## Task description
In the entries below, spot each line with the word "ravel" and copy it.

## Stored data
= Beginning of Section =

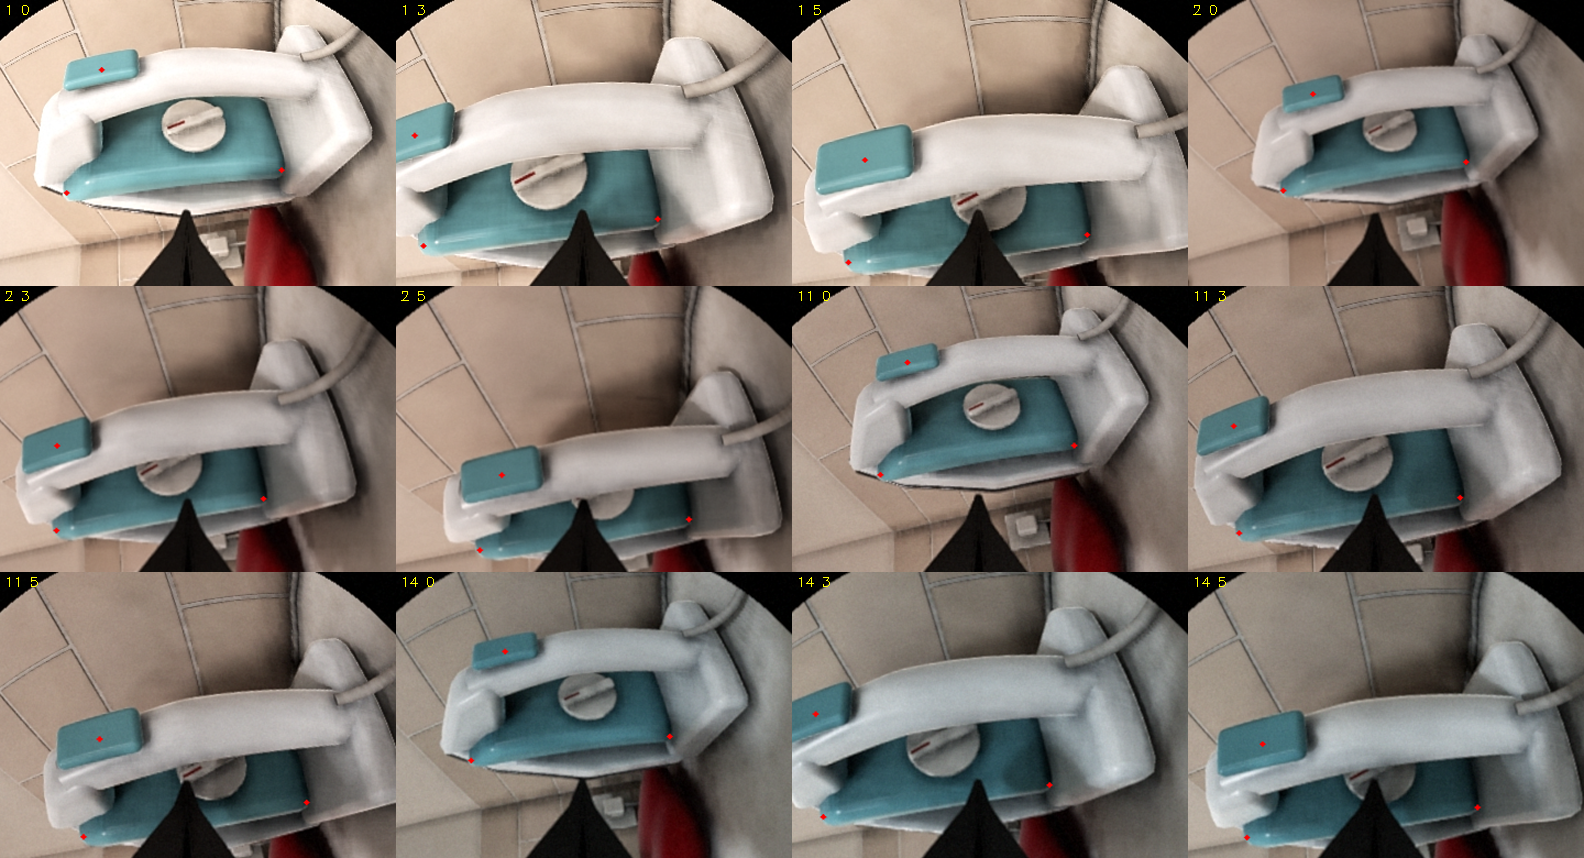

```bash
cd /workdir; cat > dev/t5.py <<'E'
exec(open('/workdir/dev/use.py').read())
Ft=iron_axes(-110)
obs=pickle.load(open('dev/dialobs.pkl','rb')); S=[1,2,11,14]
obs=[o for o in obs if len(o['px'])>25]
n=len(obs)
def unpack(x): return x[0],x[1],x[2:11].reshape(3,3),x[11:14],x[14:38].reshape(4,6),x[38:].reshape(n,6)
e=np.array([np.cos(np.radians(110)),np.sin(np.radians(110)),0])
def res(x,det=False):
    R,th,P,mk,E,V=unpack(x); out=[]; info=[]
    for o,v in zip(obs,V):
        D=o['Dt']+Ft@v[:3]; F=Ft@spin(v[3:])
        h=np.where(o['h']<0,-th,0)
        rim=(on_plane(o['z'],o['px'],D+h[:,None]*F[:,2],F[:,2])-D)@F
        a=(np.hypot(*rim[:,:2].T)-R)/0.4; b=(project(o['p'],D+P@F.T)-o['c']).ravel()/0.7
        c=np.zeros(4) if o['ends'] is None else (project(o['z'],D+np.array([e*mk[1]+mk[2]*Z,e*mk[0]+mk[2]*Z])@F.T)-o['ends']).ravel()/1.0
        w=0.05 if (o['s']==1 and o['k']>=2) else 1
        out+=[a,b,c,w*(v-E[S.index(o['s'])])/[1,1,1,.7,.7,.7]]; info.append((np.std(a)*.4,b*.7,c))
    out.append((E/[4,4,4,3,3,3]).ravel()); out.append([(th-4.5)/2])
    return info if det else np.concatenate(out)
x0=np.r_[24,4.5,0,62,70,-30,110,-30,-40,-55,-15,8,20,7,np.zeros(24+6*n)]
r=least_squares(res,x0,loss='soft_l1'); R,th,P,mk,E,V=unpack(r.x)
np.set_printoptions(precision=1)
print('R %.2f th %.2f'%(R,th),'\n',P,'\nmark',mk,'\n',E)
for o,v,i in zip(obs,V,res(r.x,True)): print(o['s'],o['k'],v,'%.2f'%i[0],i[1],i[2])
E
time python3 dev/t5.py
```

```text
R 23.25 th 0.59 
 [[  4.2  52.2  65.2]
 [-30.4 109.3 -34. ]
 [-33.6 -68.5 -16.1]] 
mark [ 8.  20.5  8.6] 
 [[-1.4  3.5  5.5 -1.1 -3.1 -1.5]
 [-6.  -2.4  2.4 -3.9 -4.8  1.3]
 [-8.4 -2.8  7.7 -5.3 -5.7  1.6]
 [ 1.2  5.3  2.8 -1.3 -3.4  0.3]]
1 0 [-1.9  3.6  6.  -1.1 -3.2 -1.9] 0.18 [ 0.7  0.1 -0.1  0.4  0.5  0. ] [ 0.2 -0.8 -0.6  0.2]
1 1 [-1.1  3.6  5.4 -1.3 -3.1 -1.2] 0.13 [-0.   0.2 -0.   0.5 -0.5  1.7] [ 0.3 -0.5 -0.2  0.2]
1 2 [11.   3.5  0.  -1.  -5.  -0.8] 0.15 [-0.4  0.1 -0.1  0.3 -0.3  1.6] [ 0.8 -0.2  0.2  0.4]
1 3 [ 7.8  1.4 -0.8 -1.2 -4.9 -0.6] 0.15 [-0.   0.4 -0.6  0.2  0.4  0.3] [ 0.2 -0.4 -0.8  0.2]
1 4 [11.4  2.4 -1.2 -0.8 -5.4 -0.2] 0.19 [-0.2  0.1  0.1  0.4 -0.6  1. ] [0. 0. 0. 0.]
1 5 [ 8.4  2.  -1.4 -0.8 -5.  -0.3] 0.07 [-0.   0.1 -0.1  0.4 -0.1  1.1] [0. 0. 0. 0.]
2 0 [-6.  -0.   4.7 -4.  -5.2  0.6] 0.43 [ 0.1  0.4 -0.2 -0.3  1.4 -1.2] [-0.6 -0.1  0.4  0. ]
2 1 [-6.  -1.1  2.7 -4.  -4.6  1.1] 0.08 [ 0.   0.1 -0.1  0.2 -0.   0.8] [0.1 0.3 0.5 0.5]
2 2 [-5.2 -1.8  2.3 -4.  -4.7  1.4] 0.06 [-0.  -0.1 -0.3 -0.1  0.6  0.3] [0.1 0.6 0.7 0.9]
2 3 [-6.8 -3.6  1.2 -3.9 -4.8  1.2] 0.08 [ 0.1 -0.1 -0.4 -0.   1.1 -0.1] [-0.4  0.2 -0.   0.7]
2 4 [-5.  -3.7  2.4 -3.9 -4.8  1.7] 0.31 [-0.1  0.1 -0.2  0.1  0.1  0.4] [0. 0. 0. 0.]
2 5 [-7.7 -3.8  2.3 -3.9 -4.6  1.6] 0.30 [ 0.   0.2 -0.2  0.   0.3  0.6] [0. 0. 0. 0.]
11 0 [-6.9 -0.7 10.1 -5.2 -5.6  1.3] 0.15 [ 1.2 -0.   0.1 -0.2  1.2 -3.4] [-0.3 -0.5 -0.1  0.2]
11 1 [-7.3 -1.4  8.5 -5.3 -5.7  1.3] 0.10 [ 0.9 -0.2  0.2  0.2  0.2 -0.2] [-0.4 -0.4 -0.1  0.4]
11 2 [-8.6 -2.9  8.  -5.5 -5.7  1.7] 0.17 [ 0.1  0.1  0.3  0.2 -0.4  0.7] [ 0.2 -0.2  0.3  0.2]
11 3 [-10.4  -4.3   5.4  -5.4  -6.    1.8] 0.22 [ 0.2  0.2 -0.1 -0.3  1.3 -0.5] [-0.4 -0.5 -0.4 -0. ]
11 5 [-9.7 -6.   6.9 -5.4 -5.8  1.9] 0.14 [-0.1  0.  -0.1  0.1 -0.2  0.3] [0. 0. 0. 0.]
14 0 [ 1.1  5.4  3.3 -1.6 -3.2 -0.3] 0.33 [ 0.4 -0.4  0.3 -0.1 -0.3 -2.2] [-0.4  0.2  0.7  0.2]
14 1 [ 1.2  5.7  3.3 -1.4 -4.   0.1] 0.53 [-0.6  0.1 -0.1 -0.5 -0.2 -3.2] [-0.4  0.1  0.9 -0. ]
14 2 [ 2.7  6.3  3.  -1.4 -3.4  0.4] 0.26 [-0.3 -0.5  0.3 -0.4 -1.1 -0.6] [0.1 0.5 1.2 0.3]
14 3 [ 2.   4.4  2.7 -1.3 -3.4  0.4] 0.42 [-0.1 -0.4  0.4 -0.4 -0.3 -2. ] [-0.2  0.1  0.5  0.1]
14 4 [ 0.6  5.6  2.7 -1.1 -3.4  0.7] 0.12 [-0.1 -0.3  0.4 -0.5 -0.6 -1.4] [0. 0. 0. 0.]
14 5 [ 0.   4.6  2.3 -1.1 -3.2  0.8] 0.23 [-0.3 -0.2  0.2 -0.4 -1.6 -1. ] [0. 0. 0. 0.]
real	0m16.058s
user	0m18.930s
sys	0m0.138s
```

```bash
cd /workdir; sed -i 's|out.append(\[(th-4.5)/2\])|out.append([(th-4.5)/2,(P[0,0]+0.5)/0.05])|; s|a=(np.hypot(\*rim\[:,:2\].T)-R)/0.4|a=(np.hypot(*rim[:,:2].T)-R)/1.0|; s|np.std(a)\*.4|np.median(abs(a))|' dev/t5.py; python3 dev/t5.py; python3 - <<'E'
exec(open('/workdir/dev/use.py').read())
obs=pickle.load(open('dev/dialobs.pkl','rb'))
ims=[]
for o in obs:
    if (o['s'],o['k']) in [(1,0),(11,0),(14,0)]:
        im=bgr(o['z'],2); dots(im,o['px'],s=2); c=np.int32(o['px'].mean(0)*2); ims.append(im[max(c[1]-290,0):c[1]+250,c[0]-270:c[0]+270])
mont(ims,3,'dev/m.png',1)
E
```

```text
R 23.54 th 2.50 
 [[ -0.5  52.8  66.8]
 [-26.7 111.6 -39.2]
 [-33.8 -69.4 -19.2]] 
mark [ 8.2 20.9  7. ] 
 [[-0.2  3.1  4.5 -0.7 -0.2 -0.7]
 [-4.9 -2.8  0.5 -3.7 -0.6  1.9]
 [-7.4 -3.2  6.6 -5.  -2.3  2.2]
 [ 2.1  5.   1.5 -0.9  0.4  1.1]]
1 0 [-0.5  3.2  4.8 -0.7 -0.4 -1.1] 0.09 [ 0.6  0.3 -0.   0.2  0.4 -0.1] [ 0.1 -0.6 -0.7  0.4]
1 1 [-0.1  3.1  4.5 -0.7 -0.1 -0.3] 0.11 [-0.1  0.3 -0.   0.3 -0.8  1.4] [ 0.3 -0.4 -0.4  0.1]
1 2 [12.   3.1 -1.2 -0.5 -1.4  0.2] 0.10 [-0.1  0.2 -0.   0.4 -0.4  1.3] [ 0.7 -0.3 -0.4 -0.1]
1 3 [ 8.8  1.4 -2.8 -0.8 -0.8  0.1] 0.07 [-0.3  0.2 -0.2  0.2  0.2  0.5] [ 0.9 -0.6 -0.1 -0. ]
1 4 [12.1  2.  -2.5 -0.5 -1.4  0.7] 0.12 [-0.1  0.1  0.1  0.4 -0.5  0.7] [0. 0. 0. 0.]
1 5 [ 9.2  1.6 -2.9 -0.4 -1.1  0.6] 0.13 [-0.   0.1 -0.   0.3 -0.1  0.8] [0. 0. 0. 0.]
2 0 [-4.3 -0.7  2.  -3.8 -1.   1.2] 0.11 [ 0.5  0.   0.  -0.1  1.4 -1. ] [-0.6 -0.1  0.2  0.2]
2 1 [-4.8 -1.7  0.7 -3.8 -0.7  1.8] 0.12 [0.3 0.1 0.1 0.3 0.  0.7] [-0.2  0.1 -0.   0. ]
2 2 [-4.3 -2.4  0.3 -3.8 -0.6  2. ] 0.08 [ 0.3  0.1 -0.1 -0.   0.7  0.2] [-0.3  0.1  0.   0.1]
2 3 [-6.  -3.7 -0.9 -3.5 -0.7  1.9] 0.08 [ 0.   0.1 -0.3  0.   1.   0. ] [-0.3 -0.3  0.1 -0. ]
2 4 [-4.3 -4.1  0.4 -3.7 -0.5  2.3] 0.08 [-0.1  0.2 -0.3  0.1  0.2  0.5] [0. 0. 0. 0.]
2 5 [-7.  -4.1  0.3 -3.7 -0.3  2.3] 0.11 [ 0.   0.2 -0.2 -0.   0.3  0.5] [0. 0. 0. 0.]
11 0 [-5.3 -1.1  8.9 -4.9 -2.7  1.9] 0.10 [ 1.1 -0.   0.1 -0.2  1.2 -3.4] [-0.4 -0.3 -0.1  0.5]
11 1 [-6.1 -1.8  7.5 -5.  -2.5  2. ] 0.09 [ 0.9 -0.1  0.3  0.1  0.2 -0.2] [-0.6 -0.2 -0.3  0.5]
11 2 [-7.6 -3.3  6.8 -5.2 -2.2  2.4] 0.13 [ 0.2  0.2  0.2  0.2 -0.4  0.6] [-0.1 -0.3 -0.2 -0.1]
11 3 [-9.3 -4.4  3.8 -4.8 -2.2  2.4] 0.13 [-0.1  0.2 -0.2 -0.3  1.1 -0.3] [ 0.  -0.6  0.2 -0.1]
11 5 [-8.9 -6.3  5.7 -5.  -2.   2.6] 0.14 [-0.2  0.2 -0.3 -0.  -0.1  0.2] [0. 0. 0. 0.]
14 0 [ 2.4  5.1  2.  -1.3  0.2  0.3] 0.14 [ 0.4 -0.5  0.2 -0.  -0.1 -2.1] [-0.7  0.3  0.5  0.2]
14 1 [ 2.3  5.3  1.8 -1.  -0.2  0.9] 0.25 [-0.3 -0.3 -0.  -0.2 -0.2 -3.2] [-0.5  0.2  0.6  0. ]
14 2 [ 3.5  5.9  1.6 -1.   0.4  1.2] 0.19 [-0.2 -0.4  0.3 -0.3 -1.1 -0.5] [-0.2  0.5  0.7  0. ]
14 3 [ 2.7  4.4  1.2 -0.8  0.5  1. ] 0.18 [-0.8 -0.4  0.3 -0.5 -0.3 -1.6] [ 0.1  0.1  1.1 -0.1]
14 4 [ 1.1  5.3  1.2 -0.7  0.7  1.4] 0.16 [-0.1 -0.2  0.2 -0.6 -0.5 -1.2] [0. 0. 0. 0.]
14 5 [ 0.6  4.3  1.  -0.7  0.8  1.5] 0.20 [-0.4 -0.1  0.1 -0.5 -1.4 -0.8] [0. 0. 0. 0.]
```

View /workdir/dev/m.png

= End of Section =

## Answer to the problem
        a=(np.hypot(*rim[:,:2].T)-R)/0.4; b=(project(o['p'],D+P@F.T)-o['c']).ravel()/0.7
        c=np.zeros(4) if o['ends'] is None else (project(o['z'],D+np.array([e*mk[1]+mk[2]*Z,e*mk[0]+mk[2]*Z])@F.T)-o['ends']).ravel()/1.0
    out.append((E/[4,4,4,3,3,3]).ravel()); out.append([(th-4.5)/2])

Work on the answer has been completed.